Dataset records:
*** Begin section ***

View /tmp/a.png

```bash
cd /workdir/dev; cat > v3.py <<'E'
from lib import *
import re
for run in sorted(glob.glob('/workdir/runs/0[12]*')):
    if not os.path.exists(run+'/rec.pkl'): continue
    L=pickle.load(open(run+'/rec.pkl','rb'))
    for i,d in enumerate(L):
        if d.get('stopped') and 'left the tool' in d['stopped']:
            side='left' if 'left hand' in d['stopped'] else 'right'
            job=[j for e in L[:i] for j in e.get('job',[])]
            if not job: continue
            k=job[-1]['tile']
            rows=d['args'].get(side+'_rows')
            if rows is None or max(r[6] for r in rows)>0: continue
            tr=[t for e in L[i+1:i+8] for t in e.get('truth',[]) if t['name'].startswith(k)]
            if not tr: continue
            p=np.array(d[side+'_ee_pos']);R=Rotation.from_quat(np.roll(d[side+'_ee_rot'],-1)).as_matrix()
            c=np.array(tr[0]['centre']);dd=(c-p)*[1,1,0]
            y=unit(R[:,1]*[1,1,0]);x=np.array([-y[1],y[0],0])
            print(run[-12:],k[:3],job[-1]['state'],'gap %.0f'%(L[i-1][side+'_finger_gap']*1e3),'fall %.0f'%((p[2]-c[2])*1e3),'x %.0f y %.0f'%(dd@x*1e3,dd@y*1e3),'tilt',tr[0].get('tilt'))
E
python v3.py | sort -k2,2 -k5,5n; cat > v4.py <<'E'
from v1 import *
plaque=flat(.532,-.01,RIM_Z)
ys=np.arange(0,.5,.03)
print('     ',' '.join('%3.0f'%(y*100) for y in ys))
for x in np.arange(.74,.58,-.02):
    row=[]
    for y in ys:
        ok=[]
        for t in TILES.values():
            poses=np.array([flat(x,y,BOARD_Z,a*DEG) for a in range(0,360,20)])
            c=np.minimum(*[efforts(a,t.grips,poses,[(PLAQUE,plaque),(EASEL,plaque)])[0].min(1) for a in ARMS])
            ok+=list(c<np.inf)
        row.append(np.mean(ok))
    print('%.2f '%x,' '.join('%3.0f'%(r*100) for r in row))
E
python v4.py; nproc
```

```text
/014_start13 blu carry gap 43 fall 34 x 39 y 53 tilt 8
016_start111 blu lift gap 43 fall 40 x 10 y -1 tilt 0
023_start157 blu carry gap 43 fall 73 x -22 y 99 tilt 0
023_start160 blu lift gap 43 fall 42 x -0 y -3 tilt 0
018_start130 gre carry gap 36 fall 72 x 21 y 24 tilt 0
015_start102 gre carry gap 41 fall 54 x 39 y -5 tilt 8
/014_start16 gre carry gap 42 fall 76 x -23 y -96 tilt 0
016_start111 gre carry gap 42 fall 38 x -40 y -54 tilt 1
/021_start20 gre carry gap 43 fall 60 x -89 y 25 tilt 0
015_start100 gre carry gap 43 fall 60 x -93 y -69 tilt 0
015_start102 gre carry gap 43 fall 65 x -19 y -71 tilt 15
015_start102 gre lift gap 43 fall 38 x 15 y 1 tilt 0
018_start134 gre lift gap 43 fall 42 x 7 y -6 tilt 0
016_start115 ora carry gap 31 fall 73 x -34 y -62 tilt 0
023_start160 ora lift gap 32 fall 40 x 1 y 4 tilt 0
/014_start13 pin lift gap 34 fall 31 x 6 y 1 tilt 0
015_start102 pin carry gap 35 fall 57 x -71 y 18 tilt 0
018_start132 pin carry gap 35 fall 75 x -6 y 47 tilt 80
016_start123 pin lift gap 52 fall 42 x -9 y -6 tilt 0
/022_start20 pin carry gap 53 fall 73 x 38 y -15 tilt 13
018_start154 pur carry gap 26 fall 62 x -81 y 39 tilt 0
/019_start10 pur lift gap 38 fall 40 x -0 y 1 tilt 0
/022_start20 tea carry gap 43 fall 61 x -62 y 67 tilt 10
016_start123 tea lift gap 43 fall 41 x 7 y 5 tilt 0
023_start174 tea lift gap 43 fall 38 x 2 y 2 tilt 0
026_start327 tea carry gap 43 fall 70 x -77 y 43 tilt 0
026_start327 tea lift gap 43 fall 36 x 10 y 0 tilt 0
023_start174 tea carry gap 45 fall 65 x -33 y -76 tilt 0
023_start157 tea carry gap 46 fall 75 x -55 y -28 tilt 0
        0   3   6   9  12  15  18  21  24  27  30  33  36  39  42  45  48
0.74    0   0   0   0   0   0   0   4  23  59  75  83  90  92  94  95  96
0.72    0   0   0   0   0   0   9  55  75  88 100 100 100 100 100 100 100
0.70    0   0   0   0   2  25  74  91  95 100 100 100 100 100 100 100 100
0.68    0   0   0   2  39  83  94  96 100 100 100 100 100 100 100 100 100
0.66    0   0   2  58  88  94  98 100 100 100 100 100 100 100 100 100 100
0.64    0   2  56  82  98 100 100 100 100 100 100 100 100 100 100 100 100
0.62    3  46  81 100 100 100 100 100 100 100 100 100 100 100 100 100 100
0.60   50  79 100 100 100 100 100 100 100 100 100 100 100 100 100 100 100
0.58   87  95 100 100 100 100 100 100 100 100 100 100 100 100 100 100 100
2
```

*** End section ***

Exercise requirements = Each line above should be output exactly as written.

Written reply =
View /tmp/a.png

```bash
cd /workdir/dev; cat > v3.py <<'E'
from lib import *
import re
for run in sorted(glob.glob('/workdir/runs/0[12]*')):
    if not os.path.exists(run+'/rec.pkl'): continue
    L=pickle.load(open(run+'/rec.pkl','rb'))
    for i,d in enumerate(L):
        if d.get('stopped') and 'left the tool' in d['stopped']:
            side='left' if 'left hand' in d['stopped'] else 'right'
            job=[j for e in L[:i] for j in e.get('job',[])]
            if not job: continue
            k=job[-1]['tile']
            rows=d['args'].get(side+'_rows')
            if rows is None or max(r[6] for r in rows)>0: continue
            tr=[t for e in L[i+1:i+8] for t in e.get('truth',[]) if t['name'].startswith(k)]
            if not tr: continue
            p=np.array(d[side+'_ee_pos']);R=Rotation.from_quat(np.roll(d[side+'_ee_rot'],-1)).as_matrix()
            c=np.array(tr[0]['centre']);dd=(c-p)*[1,1,0]
            y=unit(R[:,1]*[1,1,0]);x=np.array([-y[1],y[0],0])
            print(run[-12:],k[:3],job[-1]['state'],'gap %.0f'%(L[i-1][side+'_finger_gap']*1e3),'fall %.0f'%((p[2]-c[2])*1e3),'x %.0f y %.0f'%(dd@x*1e3,dd@y*1e3),'tilt',tr[0].get('tilt'))
E
python v3.py | sort -k2,2 -k5,5n; cat > v4.py <<'E'
from v1 import *
plaque=flat(.532,-.01,RIM_Z)
ys=np.arange(0,.5,.03)
print('     ',' '.join('%3.0f'%(y*100) for y in ys))
for x in np.arange(.74,.58,-.02):
    row=[]
    for y in ys:
        ok=[]
        for t in TILES.values():
            poses=np.array([flat(x,y,BOARD_Z,a*DEG) for a in range(0,360,20)])
            c=np.minimum(*[efforts(a,t.grips,poses,[(PLAQUE,plaque),(EASEL,plaque)])[0].min(1) for a in ARMS])
            ok+=list(c<np.inf)
        row.append(np.mean(ok))
    print('%.2f '%x,' '.join('%3.0f'%(r*100) for r in row))
E
python v4.py; nproc
```

```text
/014_start13 blu carry gap 43 fall 34 x 39 y 53 tilt 8
016_start111 blu lift gap 43 fall 40 x 10 y -1 tilt 0
023_start157 blu carry gap 43 fall 73 x -22 y 99 tilt 0
023_start160 blu lift gap 43 fall 42 x -0 y -3 tilt 0
018_start130 gre carry gap 36 fall 72 x 21 y 24 tilt 0
015_start102 gre carry gap 41 fall 54 x 39 y -5 tilt 8
/014_start16 gre carry gap 42 fall 76 x -23 y -96 tilt 0
016_start111 gre carry gap 42 fall 38 x -40 y -54 tilt 1
/021_start20 gre carry gap 43 fall 60 x -89 y 25 tilt 0
015_start100 gre carry gap 43 fall 60 x -93 y -69 tilt 0
015_start102 gre carry gap 43 fall 65 x -19 y -71 tilt 15
015_start102 gre lift gap 43 fall 38 x 15 y 1 tilt 0
018_start134 gre lift gap 43 fall 42 x 7 y -6 tilt 0
016_start115 ora carry gap 31 fall 73 x -34 y -62 tilt 0
023_start160 ora lift gap 32 fall 40 x 1 y 4 tilt 0
/014_start13 pin lift gap 34 fall 31 x 6 y 1 tilt 0
015_start102 pin carry gap 35 fall 57 x -71 y 18 tilt 0
018_start132 pin carry gap 35 fall 75 x -6 y 47 tilt 80
016_start123 pin lift gap 52 fall 42 x -9 y -6 tilt 0
/022_start20 pin carry gap 53 fall 73 x 38 y -15 tilt 13
018_start154 pur carry gap 26 fall 62 x -81 y 39 tilt 0
/019_start10 pur lift gap 38 fall 40 x -0 y 1 tilt 0
/022_start20 tea carry gap 43 fall 61 x -62 y 67 tilt 10
016_start123 tea lift gap 43 fall 41 x 7 y 5 tilt 0
023_start174 tea lift gap 43 fall 38 x 2 y 2 tilt 0
026_start327 tea carry gap 43 fall 70 x -77 y 43 tilt 0
026_start327 tea lift gap 43 fall 36 x 10 y 0 tilt 0
023_start174 tea carry gap 45 fall 65 x -33 y -76 tilt 0
023_start157 tea carry gap 46 fall 75 x -55 y -28 tilt 0
        0   3   6   9  12  15  18  21  24  27  30  33  36  39  42  45  48
0.74    0   0   0   0   0   0   0   4  23  59  75  83  90  92  94  95  96
0.72    0   0   0   0   0   0   9  55  75  88 100 100 100 100 100 100 100
0.70    0   0   0   0   2  25  74  91  95 100 100 100 100 100 100 100 100
0.68    0   0   0   2  39  83  94  96 100 100 100 100 100 100 100 100 100
0.66    0   0   2  58  88  94  98 100 100 100 100 100 100 100 100 100 100
0.64    0   2  56  82  98 100 100 100 100 100 100 100 100 100 100 100 100
0.62    3  46  81 100 100 100 100 100 100 100 100 100 100 100 100 100 100
0.60   50  79 100 100 100 100 100 100 100 100 100 100 100 100 100 100 100
0.58   87  95 100 100 100 100 100 100 100 100 100 100 100 100 100 100 100
2
```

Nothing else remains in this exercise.